L'université de Berkeley veut donner plus de pouvoir aux auteurs

Antoine Oury - 09.04.2015

Edition - Justice - Berkeley - rétrocession des droits - exploitation oeuvre


La prestigieuse université publique de Berkeley, en Californie, souvent cataloguée du côté des démocrates américains, annonce la publication d'un guide juridique sur la rétrocession de certains ou de l'intégralité des droits d'exploitation. Ces derniers sont généralement cédés de manière intégrale à travers un contrat d'édition, ce qui n'est pas sans générer quelques soucis.

 


Contract

(24oranges.nl, CC BY-SA 2.0)

 

 

Le guide juridique, intitulé Understanding Rights Reversion (Comprendre la rétrocession des droits) est signé par Pamela Samuelson, professeure spécialisée en droit, technologie et politique publique, aidée par ses élèves.
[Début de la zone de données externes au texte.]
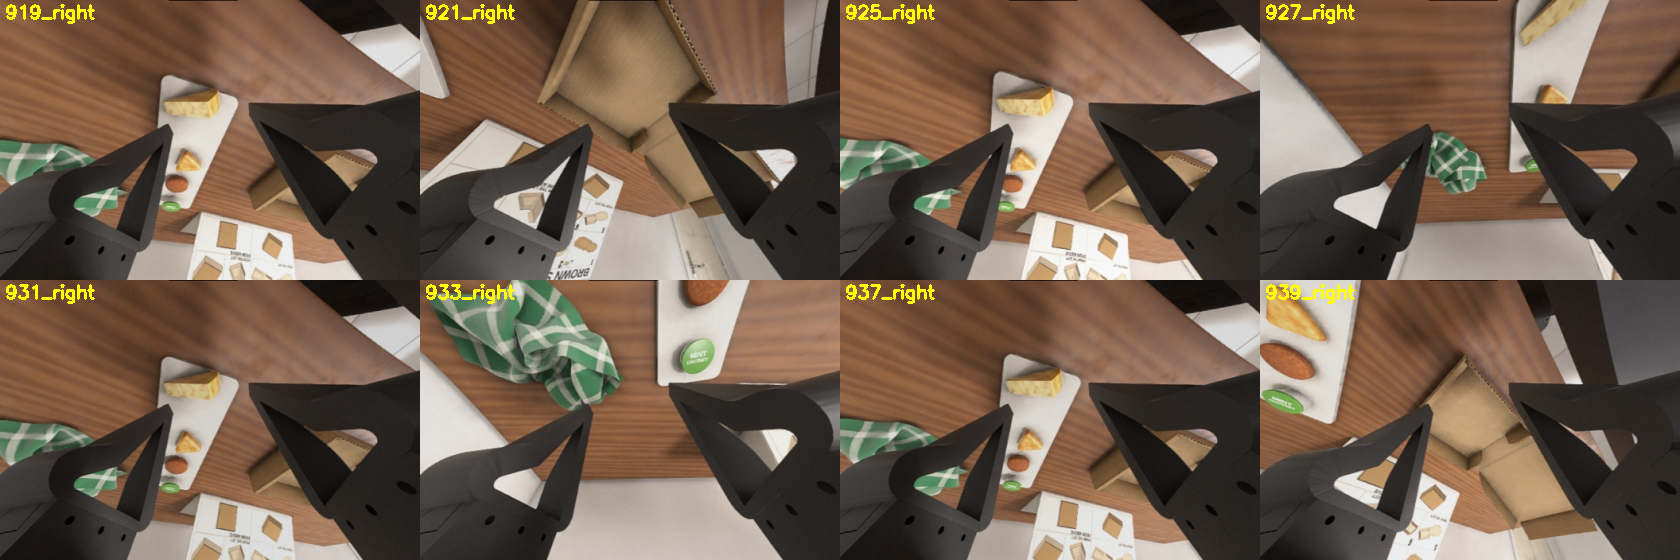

Une vingtaine d'éditeurs ont été consultés au cours de la rédaction du manuel, mais aussi des agents, chercheurs, auteurs et autres ayants droit.

 

Le problème est devenu récurrent : les contrats d'édition actuels ne sont pas pour autant modernisés, et un auteur qui cède ses droits d'exploitation à un éditeur se verra dans l'impossibilité de récupérer ces derniers, dans le cas d'une indisponibilité de son titre au format papier, par exemple. À l'heure du numérique, la cession de ses droits exclusifs ne semble plus vraiment adaptée.

 

Le contrat d'édition numérique, adopté l'année dernière en France, ajoute certaines clauses qui permettent à l'auteur de récupérer ses droits d'exploitation, notamment numériques. Mais celles-ci ont été critiquées parce qu'elles semblent peu contraignantes, d'autant plus que peu d'auteurs sont au fait de leur existence.

 

Le guide suit la création de Authors Alliance, une société d'auteurs créée l'année dernière par 4 universitaires de Berkeley, Carla Hesse, Thomas Leonard, Molly Van Houweling et Pamela Samuelson. « Les auteurs accompagnés par un agent peuvent trouver qu'il est moins intimidant de négocier avec un éditeur, mais il peut être difficile de négocier seul », explique Authors Alliance : le guide viendra améliorer cette situation.

 

Visiblement, le contact avec les éditeurs a été positif : « Les éditeurs nous ont assuré qu'ils souhaitaient travailler en équipe avec les auteurs, et qu'ils sont d'accord pour négocier des rétrocessions de droits si celles-ci sont dans le meilleur intérêt de l'œuvre », explique Jordyn Ostroff, qui a participé à la rédaction du guide.

 

De l'autre côté de l'Atlantique, au sein de l'Union européenne, la rétrocession des droits fait partie des standards que l'eurodéputée Julia Reda a proposés dans son rapport pour une réforme et une harmonisation du copyright.

[J]e propose que si un auteur cède les droits exclusifs de son œuvre à un éditeur, qui ne la publie pas par la suite, l'auteur puisse retrouver ses droits après un certain temps, pour le vendre à quelqu'un d'autre ou l'autopublier. Sinon, ils n'ont pas de droits pour mettre leur propre œuvre sur le marché. L'Union européenne peut faire quelque chose sur ce point, et je demande à tous les États membres qui disent vouloir améliorer la condition de l'auteur de le faire, nous expliquait-elle dans un entretien exclusif.